L’Europa tira il freno e Giorgia Meloni tira un sospiro di sollievo. Il governo italiano incassa con soddisfazione la retromarcia della Commissione europea: i contro-dazi comunitari — una scure pronta ad abbattersi contro beni americani per 21 miliardi di euro — sono sospesi. Stand-by fino al 1 agosto. Si tratta ancora dunque ed è questo il mantra della premier italiana che ieri (concedendosi una pausa per seguire la finale di Wimbledon) ha trascorso una domenica con il telefono in mano. Contatti e telefonate con i principali leader europei — da Macron al cancelliere Merz — e anche con la Casa Bianca: una nuova telefonata con Donald Trump potrebbe partire in queste ore. «Anche oggi il governo è in stretto contatto con la Commissione europea e con tutti gli attori impegnati nella trattativa sui dazi» fa sapere nel tardo pomeriggio la presidente del Consiglio, poco prima di riversare sui social l’entusiasmo per l’incoronazione inglese di Jannik Sinner. Messaggio fra le righe alle opposizioni che per tutto il giorno hanno accusato la leader del governo di essere «sparita» dopo l’annuncio choc di Trump. «È in modalità aereo: non parla, nemmeno di fronte alla prepotenza del suo amico» l’affondo della segretaria dem Elly Schlein.

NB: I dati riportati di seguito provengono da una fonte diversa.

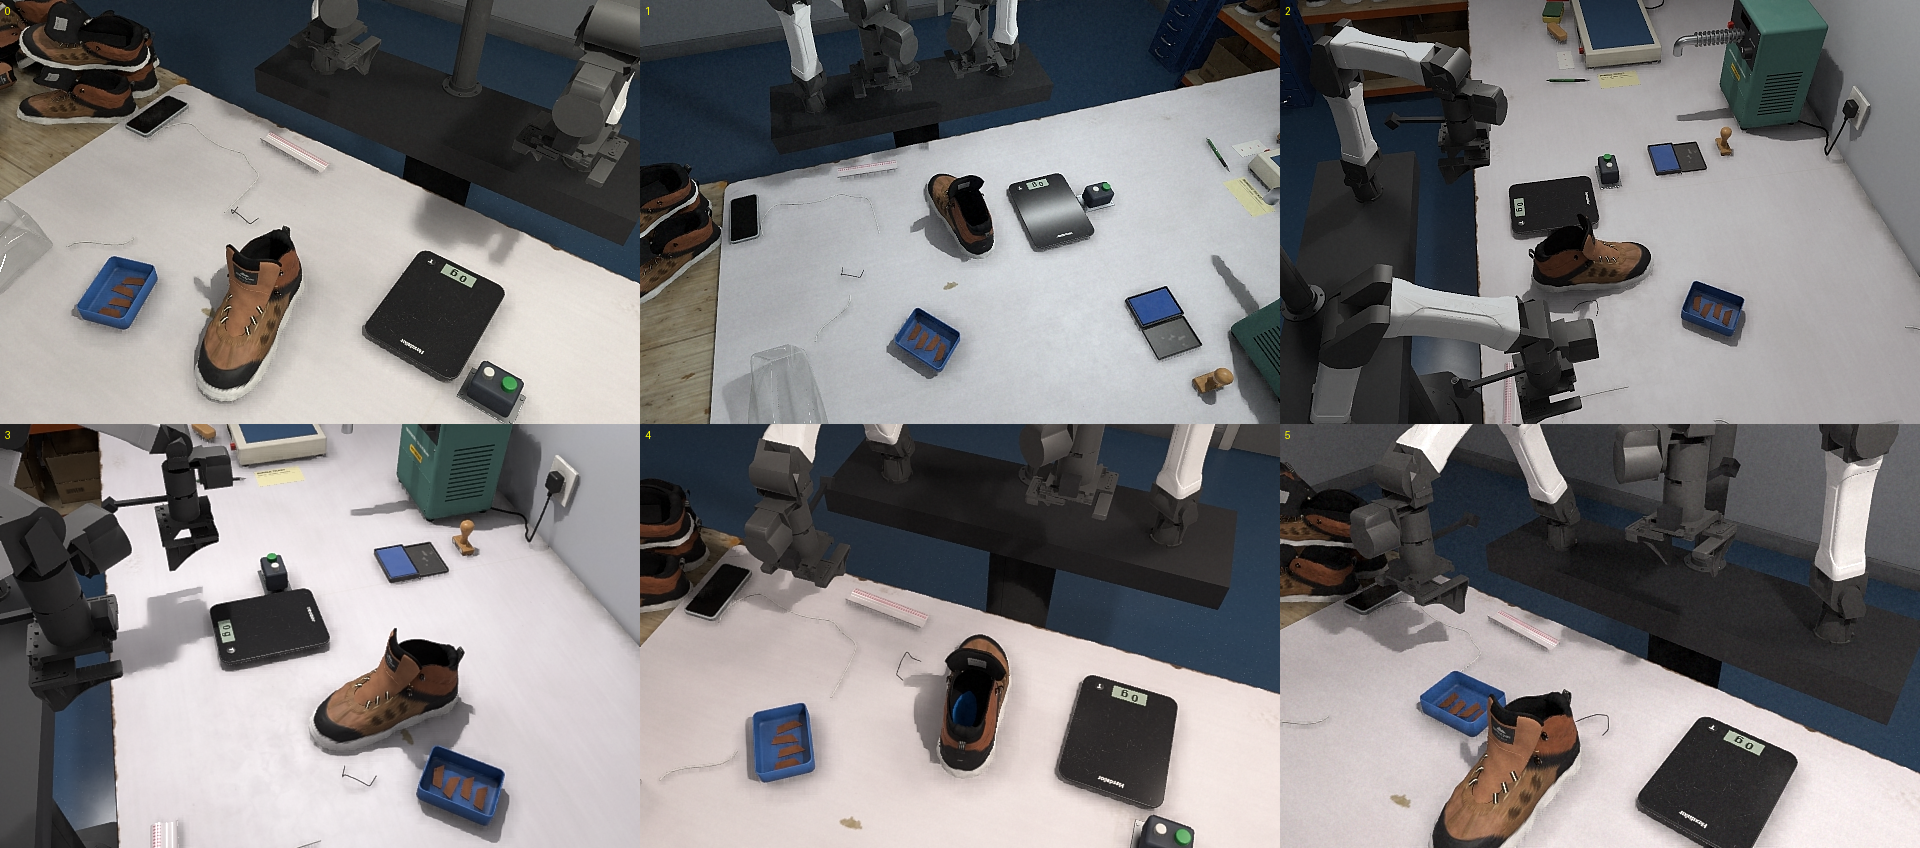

Ci mette il carico il presidente del Movimento Cinque Stelle Giuseppe Conte: «Chiamate ‘Chi l’ha visto?’. Dopo aver sbandierato un suo ruolo centrale nelle trattative con Trump per zero dazi, ora che arrivano le letterine con i dazi al 30% Meloni è sparita». Dietro le quinte a Palazzo Chigi si lavora per scongiurare il peggio. Da un lato le telefonate di Meloni e del ministro degli Esteri Antonio Tajani — che ieri ha sentito il commissario Sefcovic e il ministro spagnolo dell’Economia Carlos Cuerpo Caballero, “falco” a favore di una risposta dura e immediata dell’Ue — per raffreddare le “teste calde” europee. Pompieri in campo, insomma, anche se mettere d’accordo ventisette Stati membri non sarà affatto una passeggiata. Dall’altro il canale sempre aperto con lo Studio Ovale e il suo inquilino. «Una guerra commerciale interna all’Occidente ci renderebbe tutti più deboli di fronte alle sfide globali che insieme affrontiamo» ha fatto sapere ieri in una nota Meloni — L’Europa ha la forza economica e finanziaria per far valere le proprie ragioni e ottenere un accordo equo e di buon senso. L’Italia farà la sua parte. Come sempre». Tradotto: nessuno smarcamento, per ora, dal fronte europeo. Tanto più dopo il passo indietro di Ursula von der Leyen sulle contro-tariffe, caldeggiato fra gli altri dalla premier italiana in un vis-a-vis giovedì a Roma, fra gli stand della Conferenza per la ricostruzione dell’Ucraina all’Eur.

LA RETE EUROPEA

Tutto si muove in fretta. Ai piani alti dell’esecutivo permangono dubbi e scetticismo sul “metodo negoziale” della Commissione europea. In settimana il commissario al Commercio Sefcovic sarà a Roma, oggi Tajani partirà alla volta di Washington per incontrare tra gli altri l’omologo Rubio e il segretario al Commercio Howard Lutnick. Nel mirino, a Roma, l’approccio troppo “tecnico” e troppo poco “politico” seguito in questi mesi dall’Ue nelle trattative negoziali con il Tycoon americano. Di qui una convinzione che monta e viene trasferita agli alleati nel via vai di telefonate. Perché non siglare subito, entro agosto, un accordo quadro sui dazi e rimandare a un secondo momento i negoziati di dettaglio sulle singole filiere economiche? Ci è riuscito il Regno Unito di Keir Starmer — complice la “special relationship” fra Londra e Washington — con un dazio del 10 per cento solo su alcune filiere, ad esempio l’auto e l’aerospazio, rinviando a trattative successive le negoziazioni su altri settori, come l’acciaio. Troppo bello per essere vero? Il tempo dirà. Meloni chiede intanto ai partner europei di evitare reazioni emotive alla scure di Trump. O “falli di reazione” come a Palazzo Chigi bollano la proposta di Macron di attivare il meccanismo di coercizione Ue, il vero “bazooka” europeo contro l’economia americana. Due settimane sull’ottovolante tra Europa e Usa. Poi il momento della verità.